The creation of artificial embryos has moved a step forward after an international team of researchers used mouse stem cells to produce artificial embryo-like structures capable of ‘gastrulation’, a key step in the life of any embryo.
The team, led by Professor Magdalena Zernicka-Goetz at the University of Cambridge, previously created a much simpler structure resembling a mouse embryo in culture, using two types of stem cells – the body’s ‘master cells’ – and a 3D scaffold on which they can grow.
“Our artificial embryos underwent the most important event in life in the culture dish. They are now extremely close to real embryos” - Magdalena Zernicka-Goetz.
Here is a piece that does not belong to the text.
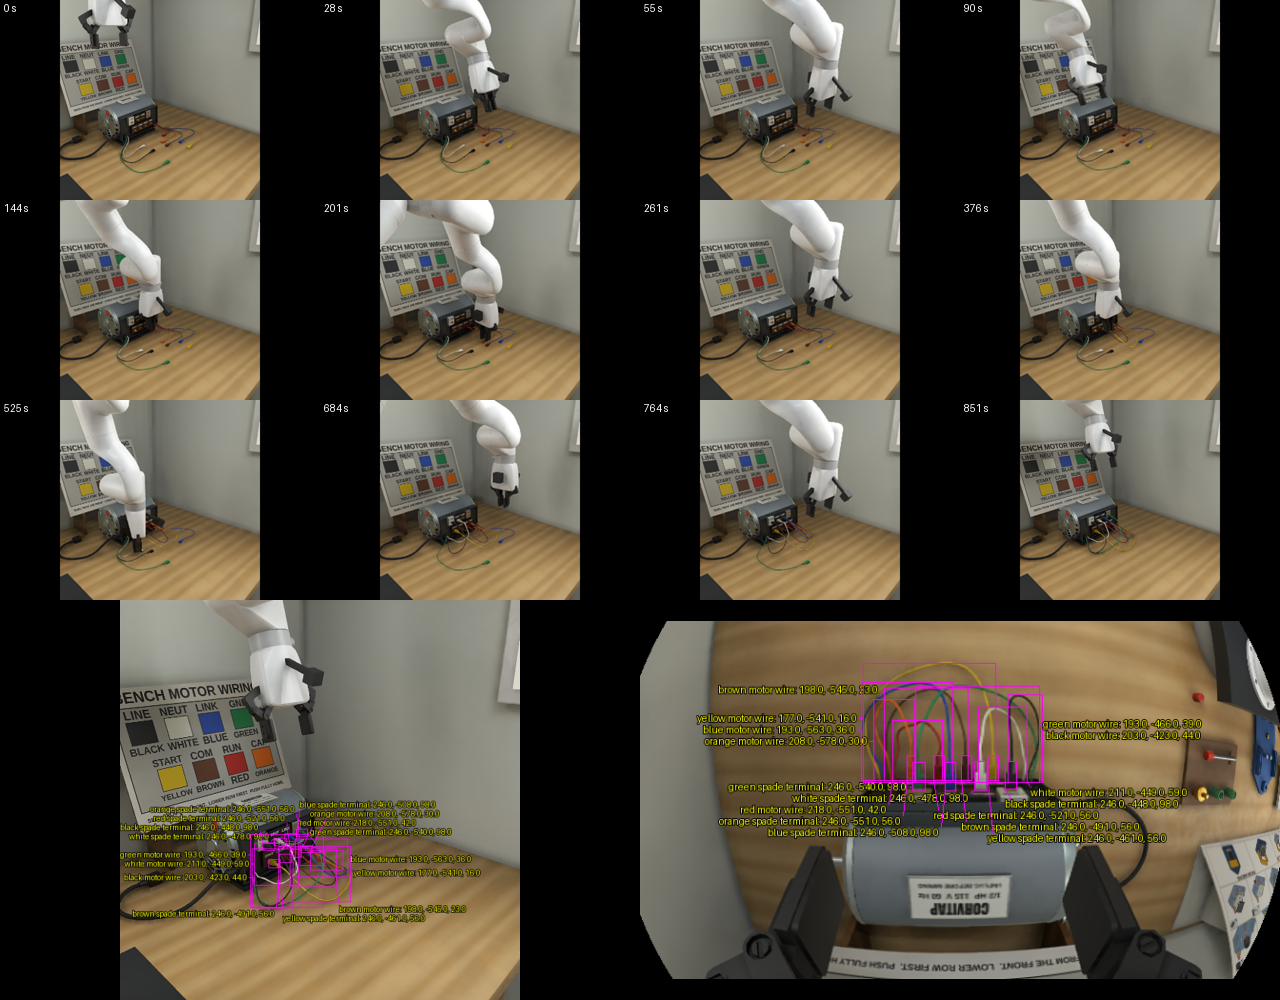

Now, in a study published today in Nature Cell Biology, Professor Zernicka-Goetz and colleagues have developed the embryo-like structures further, using not just two but three types of stem cells which let them reconstruct a process known as gastrulation, an essential step in which the embryonic cells being self-organising into the correct structure for an embryo to form.
Once a mammalian egg has been fertilised by a sperm, it divides multiple times to generate a small, free-floating ball comprising three types of stem cells. At the stage of development known as the ‘blastocyst’ stage, the particular stem cells that will eventually make the future body – the embryonic stem cells (ESCs) – cluster together inside the embryo towards one end. The other two types of stem cell in the blastocyst are the extra-embryonic trophoblast stem cells (TSCs), which will form the placenta, and primitive endoderm stem cells (PESCs) that will form the yolk sac, ensuring that the foetus’s organs develop properly and providing essential nutrients.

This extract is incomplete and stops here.